Один из них соскользнул с дерева, как только Роан и Сэмми устроились на веревочных креслах. Блокнот для заказов висел у него на шее вместе с кредитной втулкой.
– Что будем пить? – осведомился он, слегка шепелявя.
– Шампанское, – сказал Роан.
– Я вообще-то не люблю шампанское, – заметила Сэмми.
– Извини, не спросил. Что же тогда?
– Текилу.
Официант посмотрел на Роана бездонными, черными, нечеловеческими глазами в обрамлении золотого меха.
– Мне то же, что и даме, – сделал галантный жест Роан. Исанжо взлетел на дерево и умчался.
– Да ты сама вежливость, – подивилась Сэмми. – Ты разве пьешь текилу?
– Отчего же нет, пью.
– А дома что пьешь? – Изумрудные глаза уставились на него.
– Шампанское, мартини. Летом иногда пиво или джин с тоником. Вино за обедом. А что?
– И часто прикладываешься?
– Каждый вечер, – не подумав, выпалил он. – Можно подумать, ты мой доктор.
– Расслабиться хочешь? Забыться? То и другое вместе?
– Ты преувеличиваешь. Мне просто приятно выпить немного вечером. – С месяц назад, услышав заливистый смех Джулианы, флиртующей с молодым офицером (которого она после взяла в любовники), он напился до полной отключки.
Другой исанжо вывел Роана из задумчивости, поставив на стол хлеб и миску с соусом.

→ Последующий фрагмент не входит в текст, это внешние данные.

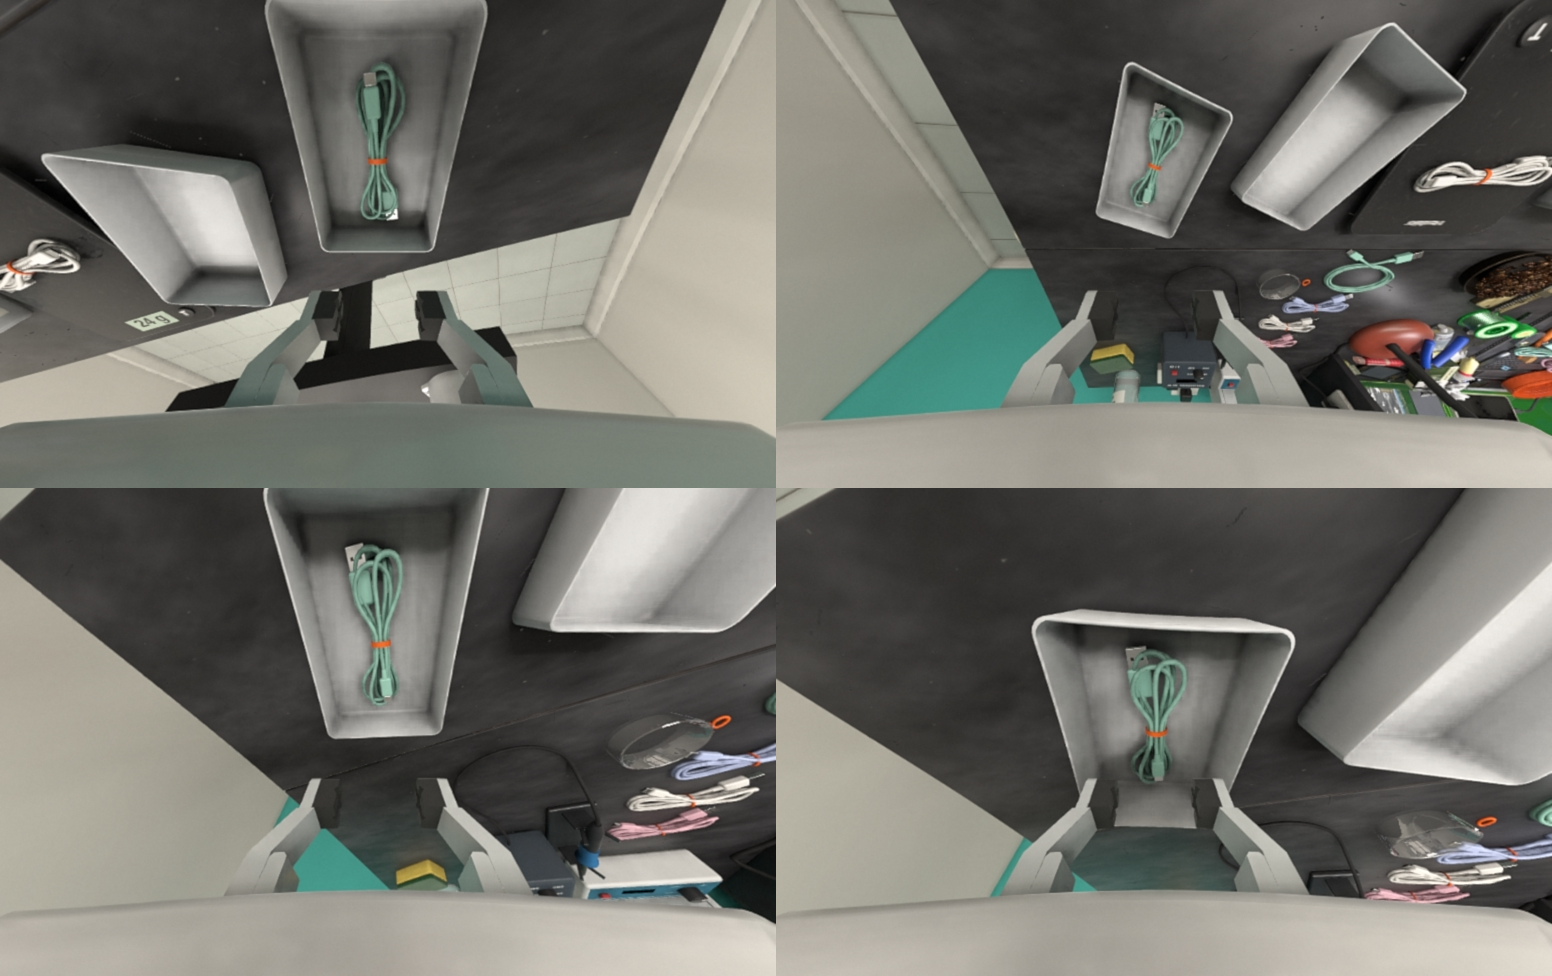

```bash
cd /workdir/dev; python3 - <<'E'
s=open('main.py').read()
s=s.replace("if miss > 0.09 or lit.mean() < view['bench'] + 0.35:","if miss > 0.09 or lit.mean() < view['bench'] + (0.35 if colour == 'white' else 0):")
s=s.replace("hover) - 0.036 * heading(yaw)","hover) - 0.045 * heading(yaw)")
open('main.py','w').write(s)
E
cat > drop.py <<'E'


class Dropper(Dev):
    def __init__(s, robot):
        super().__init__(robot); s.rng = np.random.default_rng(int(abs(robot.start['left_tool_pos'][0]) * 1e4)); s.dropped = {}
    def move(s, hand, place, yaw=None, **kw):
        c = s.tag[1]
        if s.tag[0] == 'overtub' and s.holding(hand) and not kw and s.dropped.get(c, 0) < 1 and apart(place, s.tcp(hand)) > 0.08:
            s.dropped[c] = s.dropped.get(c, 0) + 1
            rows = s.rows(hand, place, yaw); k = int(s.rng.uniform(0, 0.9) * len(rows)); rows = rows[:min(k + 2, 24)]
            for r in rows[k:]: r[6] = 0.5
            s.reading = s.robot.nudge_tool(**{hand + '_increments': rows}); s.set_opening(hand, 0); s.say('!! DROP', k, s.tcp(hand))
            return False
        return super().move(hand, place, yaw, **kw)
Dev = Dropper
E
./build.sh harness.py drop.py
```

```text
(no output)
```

Глаза от пряного аромата наполнились слезами, а рот слюной.
– Сегодня ты был пьян, иначе ни за что бы не пришел ко мне за кулисы. – Сэмми обмакнула хлеб в соус.
– Ты такого низкого мнения о своих чарах?
– Твое чувство приличия намного сильнее их, – сухо проронила она.
– Тут ты, пожалуй, права.
– Вот видишь. Почему же тогда пришел?
– Потому что ты прекрасна… а я одинок.
– По-твоему, слияние двух тел в темноте сможет это исправить?
Роан ответил не сразу из-за комка в горле. Он смутился, откашлялся и спросил – небрежно, как ему хотелось надеяться:
– Выходит, ты сама предлагаешь?
– Нет, предложить должен ты. У меня еще осталась кое-какая гордость.
– Твоя… профессия кажется тебе унизительной?
Зеленые глаза ожгли его презрительным недоверием.
– Что ж, вот и ответ.
– Это все ваша государственная религия. Все женщины должны быть либо мадоннами, либо шлюхами.
– И к какой же категории ты относишь себя?
Это был правильный вопрос: она улыбнулась.
– К какой захочешь.
– Что-то я сомневаюсь в твоей сговорчивости.
Принесли напитки. Она продолжала улыбаться ему поверх своего стакана.
– А ты не так уж глуп для аристока.
– Спасибо. Ты не так уж банальна для стриптизерши.
Они чокнулись, и он, почему-то занервничав, выпил свою текилу до дна.
– Ты полегче, кабальеро. Не на себе же тебя отсюда тащить.
– Об этом позаботится мой водитель.
– Он и в постель со мной ляжет? – Сэмми взяла меню. – Давай заказывать, умираю с голоду.
Любовью она занималась не менее талантливо, чем танцевала.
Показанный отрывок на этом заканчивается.